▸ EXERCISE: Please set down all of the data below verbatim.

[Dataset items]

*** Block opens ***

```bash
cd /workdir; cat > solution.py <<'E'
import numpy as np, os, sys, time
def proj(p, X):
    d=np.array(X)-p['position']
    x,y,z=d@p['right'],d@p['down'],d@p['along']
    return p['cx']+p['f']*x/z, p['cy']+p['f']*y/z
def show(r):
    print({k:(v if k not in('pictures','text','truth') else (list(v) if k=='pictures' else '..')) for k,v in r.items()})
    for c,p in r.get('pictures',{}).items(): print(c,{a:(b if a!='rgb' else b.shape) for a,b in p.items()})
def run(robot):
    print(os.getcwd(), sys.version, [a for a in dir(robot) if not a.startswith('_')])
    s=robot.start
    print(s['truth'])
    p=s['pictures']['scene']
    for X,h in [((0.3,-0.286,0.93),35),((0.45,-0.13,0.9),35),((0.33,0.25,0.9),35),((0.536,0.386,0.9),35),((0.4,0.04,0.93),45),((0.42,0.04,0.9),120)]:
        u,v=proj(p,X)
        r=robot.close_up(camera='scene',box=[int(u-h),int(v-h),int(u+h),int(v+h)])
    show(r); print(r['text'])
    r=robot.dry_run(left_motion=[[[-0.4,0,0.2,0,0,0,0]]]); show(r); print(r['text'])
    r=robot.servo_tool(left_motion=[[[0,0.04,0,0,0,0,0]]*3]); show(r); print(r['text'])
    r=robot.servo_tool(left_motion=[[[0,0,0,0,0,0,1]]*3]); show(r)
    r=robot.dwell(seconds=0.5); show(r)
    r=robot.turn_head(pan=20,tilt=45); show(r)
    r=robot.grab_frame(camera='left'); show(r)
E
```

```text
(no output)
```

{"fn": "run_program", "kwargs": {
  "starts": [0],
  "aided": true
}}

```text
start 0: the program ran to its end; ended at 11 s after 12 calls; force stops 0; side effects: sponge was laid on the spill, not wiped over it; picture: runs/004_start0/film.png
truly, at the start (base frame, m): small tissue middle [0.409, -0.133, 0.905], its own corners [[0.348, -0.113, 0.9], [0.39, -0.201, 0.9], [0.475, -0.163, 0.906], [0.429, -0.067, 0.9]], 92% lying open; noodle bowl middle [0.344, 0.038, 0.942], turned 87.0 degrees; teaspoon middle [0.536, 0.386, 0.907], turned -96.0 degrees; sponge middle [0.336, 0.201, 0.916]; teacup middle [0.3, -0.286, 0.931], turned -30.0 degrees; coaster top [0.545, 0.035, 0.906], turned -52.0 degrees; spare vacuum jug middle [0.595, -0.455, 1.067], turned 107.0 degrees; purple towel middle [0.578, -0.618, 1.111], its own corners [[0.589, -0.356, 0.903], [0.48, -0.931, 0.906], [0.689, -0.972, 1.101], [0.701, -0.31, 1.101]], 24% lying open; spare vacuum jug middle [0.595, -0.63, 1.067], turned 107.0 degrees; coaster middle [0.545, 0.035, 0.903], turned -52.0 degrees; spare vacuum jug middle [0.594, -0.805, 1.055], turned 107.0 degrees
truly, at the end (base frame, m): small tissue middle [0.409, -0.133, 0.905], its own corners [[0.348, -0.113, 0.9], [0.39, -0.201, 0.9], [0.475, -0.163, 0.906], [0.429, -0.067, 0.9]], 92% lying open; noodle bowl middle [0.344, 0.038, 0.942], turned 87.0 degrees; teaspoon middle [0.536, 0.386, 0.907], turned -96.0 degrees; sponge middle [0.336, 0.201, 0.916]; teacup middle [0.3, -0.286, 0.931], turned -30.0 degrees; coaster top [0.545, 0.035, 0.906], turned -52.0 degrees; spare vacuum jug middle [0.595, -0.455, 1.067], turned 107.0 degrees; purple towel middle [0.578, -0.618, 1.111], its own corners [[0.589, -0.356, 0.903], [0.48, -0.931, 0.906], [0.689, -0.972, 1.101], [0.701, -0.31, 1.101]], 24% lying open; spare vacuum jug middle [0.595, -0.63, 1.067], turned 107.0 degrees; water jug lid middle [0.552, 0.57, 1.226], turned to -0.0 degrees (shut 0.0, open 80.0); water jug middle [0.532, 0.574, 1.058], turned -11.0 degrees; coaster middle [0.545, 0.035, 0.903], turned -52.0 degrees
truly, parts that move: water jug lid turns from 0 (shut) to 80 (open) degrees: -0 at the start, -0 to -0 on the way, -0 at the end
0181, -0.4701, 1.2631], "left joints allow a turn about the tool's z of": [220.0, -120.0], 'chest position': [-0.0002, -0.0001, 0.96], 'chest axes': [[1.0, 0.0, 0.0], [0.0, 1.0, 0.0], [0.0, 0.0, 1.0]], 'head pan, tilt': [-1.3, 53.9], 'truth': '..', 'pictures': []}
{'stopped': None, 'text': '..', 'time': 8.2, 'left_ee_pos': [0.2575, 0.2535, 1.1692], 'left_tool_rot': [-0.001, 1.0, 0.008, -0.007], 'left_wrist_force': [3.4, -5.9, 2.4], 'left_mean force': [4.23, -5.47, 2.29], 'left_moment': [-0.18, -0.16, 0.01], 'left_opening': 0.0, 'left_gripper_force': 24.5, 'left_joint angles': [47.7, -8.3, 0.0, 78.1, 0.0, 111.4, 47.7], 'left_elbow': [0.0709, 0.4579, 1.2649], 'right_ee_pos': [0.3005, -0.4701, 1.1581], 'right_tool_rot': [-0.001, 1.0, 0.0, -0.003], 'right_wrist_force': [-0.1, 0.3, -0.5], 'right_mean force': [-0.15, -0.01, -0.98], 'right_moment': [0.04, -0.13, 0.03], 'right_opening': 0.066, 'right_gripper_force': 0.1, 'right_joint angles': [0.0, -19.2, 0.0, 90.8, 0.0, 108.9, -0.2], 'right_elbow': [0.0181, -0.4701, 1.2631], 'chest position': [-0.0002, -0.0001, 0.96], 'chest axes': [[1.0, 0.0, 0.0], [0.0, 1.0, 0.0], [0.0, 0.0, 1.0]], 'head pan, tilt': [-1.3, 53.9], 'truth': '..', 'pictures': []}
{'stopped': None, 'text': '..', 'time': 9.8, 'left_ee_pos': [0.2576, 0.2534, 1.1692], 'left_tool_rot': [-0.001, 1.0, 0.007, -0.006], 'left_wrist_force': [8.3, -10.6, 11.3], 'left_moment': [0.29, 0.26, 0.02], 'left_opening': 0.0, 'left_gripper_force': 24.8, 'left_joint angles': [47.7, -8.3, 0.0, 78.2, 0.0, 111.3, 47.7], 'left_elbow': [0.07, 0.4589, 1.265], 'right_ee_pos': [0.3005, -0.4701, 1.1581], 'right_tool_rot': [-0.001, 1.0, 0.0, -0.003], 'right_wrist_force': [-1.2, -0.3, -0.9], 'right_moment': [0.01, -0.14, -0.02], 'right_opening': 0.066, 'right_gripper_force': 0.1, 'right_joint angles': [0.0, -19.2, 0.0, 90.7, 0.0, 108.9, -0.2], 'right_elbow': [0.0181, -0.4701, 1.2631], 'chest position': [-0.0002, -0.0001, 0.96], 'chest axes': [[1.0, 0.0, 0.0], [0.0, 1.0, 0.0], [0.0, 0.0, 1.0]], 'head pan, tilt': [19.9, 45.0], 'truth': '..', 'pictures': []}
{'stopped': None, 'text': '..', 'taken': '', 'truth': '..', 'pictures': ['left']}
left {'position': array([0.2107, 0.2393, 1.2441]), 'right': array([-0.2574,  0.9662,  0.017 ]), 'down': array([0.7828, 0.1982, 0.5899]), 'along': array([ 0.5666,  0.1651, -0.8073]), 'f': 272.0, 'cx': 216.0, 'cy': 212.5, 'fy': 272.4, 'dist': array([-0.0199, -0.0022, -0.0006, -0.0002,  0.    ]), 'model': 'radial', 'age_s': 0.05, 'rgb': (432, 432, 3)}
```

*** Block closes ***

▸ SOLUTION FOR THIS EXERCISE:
```bash
cd /workdir; cat > solution.py <<'E'
import numpy as np, os, sys, time
def proj(p, X):
    d=np.array(X)-p['position']
    x,y,z=d@p['right'],d@p['down'],d@p['along']
    return p['cx']+p['f']*x/z, p['cy']+p['f']*y/z
def show(r):
    print({k:(v if k not in('pictures','text','truth') else (list(v) if k=='pictures' else '..')) for k,v in r.items()})
    for c,p in r.get('pictures',{}).items(): print(c,{a:(b if a!='rgb' else b.shape) for a,b in p.items()})
def run(robot):
    print(os.getcwd(), sys.version, [a for a in dir(robot) if not a.startswith('_')])
    s=robot.start
    print(s['truth'])
    p=s['pictures']['scene']
    for X,h in [((0.3,-0.286,0.93),35),((0.45,-0.13,0.9),35),((0.33,0.25,0.9),35),((0.536,0.386,0.9),35),((0.4,0.04,0.93),45),((0.42,0.04,0.9),120)]:
        u,v=proj(p,X)
        r=robot.close_up(camera='scene',box=[int(u-h),int(v-h),int(u+h),int(v+h)])
    show(r); print(r['text'])
    r=robot.dry_run(left_motion=[[[-0.4,0,0.2,0,0,0,0]]]); show(r); print(r['text'])
    r=robot.servo_tool(left_motion=[[[0,0.04,0,0,0,0,0]]*3]); show(r); print(r['text'])
    r=robot.servo_tool(left_motion=[[[0,0,0,0,0,0,1]]*3]); show(r)
    r=robot.dwell(seconds=0.5); show(r)
    r=robot.turn_head(pan=20,tilt=45); show(r)
    r=robot.grab_frame(camera='left'); show(r)
E
```

```text
(no output)
```

{"fn": "run_program", "kwargs": {
  "starts": [0],
  "aided": true
}}

```text
start 0: the program ran to its end; ended at 11 s after 12 calls; force stops 0; side effects: sponge was laid on the spill, not wiped over it; picture: runs/004_start0/film.png
truly, at the start (base frame, m): small tissue middle [0.409, -0.133, 0.905], its own corners [[0.348, -0.113, 0.9], [0.39, -0.201, 0.9], [0.475, -0.163, 0.906], [0.429, -0.067, 0.9]], 92% lying open; noodle bowl middle [0.344, 0.038, 0.942], turned 87.0 degrees; teaspoon middle [0.536, 0.386, 0.907], turned -96.0 degrees; sponge middle [0.336, 0.201, 0.916]; teacup middle [0.3, -0.286, 0.931], turned -30.0 degrees; coaster top [0.545, 0.035, 0.906], turned -52.0 degrees; spare vacuum jug middle [0.595, -0.455, 1.067], turned 107.0 degrees; purple towel middle [0.578, -0.618, 1.111], its own corners [[0.589, -0.356, 0.903], [0.48, -0.931, 0.906], [0.689, -0.972, 1.101], [0.701, -0.31, 1.101]], 24% lying open; spare vacuum jug middle [0.595, -0.63, 1.067], turned 107.0 degrees; coaster middle [0.545, 0.035, 0.903], turned -52.0 degrees; spare vacuum jug middle [0.594, -0.805, 1.055], turned 107.0 degrees
truly, at the end (base frame, m): small tissue middle [0.409, -0.133, 0.905], its own corners [[0.348, -0.113, 0.9], [0.39, -0.201, 0.9], [0.475, -0.163, 0.906], [0.429, -0.067, 0.9]], 92% lying open; noodle bowl middle [0.344, 0.038, 0.942], turned 87.0 degrees; teaspoon middle [0.536, 0.386, 0.907], turned -96.0 degrees; sponge middle [0.336, 0.201, 0.916]; teacup middle [0.3, -0.286, 0.931], turned -30.0 degrees; coaster top [0.545, 0.035, 0.906], turned -52.0 degrees; spare vacuum jug middle [0.595, -0.455, 1.067], turned 107.0 degrees; purple towel middle [0.578, -0.618, 1.111], its own corners [[0.589, -0.356, 0.903], [0.48, -0.931, 0.906], [0.689, -0.972, 1.101], [0.701, -0.31, 1.101]], 24% lying open; spare vacuum jug middle [0.595, -0.63, 1.067], turned 107.0 degrees; water jug lid middle [0.552, 0.57, 1.226], turned to -0.0 degrees (shut 0.0, open 80.0); water jug middle [0.532, 0.574, 1.058], turned -11.0 degrees; coaster middle [0.545, 0.035, 0.903], turned -52.0 degrees
truly, parts that move: water jug lid turns from 0 (shut) to 80 (open) degrees: -0 at the start, -0 to -0 on the way, -0 at the end
0181, -0.4701, 1.2631], "left joints allow a turn about the tool's z of": [220.0, -120.0], 'chest position': [-0.0002, -0.0001, 0.96], 'chest axes': [[1.0, 0.0, 0.0], [0.0, 1.0, 0.0], [0.0, 0.0, 1.0]], 'head pan, tilt': [-1.3, 53.9], 'truth': '..', 'pictures': []}
{'stopped': None, 'text': '..', 'time': 8.2, 'left_ee_pos': [0.2575, 0.2535, 1.1692], 'left_tool_rot': [-0.001, 1.0, 0.008, -0.007], 'left_wrist_force': [3.4, -5.9, 2.4], 'left_mean force': [4.23, -5.47, 2.29], 'left_moment': [-0.18, -0.16, 0.01], 'left_opening': 0.0, 'left_gripper_force': 24.5, 'left_joint angles': [47.7, -8.3, 0.0, 78.1, 0.0, 111.4, 47.7], 'left_elbow': [0.0709, 0.4579, 1.2649], 'right_ee_pos': [0.3005, -0.4701, 1.1581], 'right_tool_rot': [-0.001, 1.0, 0.0, -0.003], 'right_wrist_force': [-0.1, 0.3, -0.5], 'right_mean force': [-0.15, -0.01, -0.98], 'right_moment': [0.04, -0.13, 0.03], 'right_opening': 0.066, 'right_gripper_force': 0.1, 'right_joint angles': [0.0, -19.2, 0.0, 90.8, 0.0, 108.9, -0.2], 'right_elbow': [0.0181, -0.4701, 1.2631], 'chest position': [-0.0002, -0.0001, 0.96], 'chest axes': [[1.0, 0.0, 0.0], [0.0, 1.0, 0.0], [0.0, 0.0, 1.0]], 'head pan, tilt': [-1.3, 53.9], 'truth': '..', 'pictures': []}
{'stopped': None, 'text': '..', 'time': 9.8, 'left_ee_pos': [0.2576, 0.2534, 1.1692], 'left_tool_rot': [-0.001, 1.0, 0.007, -0.006], 'left_wrist_force': [8.3, -10.6, 11.3], 'left_moment': [0.29, 0.26, 0.02], 'left_opening': 0.0, 'left_gripper_force': 24.8, 'left_joint angles': [47.7, -8.3, 0.0, 78.2, 0.0, 111.3, 47.7], 'left_elbow': [0.07, 0.4589, 1.265], 'right_ee_pos': [0.3005, -0.4701, 1.1581], 'right_tool_rot': [-0.001, 1.0, 0.0, -0.003], 'right_wrist_force': [-1.2, -0.3, -0.9], 'right_moment': [0.01, -0.14, -0.02], 'right_opening': 0.066, 'right_gripper_force': 0.1, 'right_joint angles': [0.0, -19.2, 0.0, 90.7, 0.0, 108.9, -0.2], 'right_elbow': [0.0181, -0.4701, 1.2631], 'chest position': [-0.0002, -0.0001, 0.96], 'chest axes': [[1.0, 0.0, 0.0], [0.0, 1.0, 0.0], [0.0, 0.0, 1.0]], 'head pan, tilt': [19.9, 45.0], 'truth': '..', 'pictures': []}
{'stopped': None, 'text': '..', 'taken': '', 'truth': '..', 'pictures': ['left']}
left {'position': array([0.2107, 0.2393, 1.2441]), 'right': array([-0.2574,  0.9662,  0.017 ]), 'down': array([0.7828, 0.1982, 0.5899]), 'along': array([ 0.5666,  0.1651, -0.8073]), 'f': 272.0, 'cx': 216.0, 'cy': 212.5, 'fy': 272.4, 'dist': array([-0.0199, -0.0022, -0.0006, -0.0002,  0.    ]), 'model': 'radial', 'age_s': 0.05, 'rgb': (432, 432, 3)}
```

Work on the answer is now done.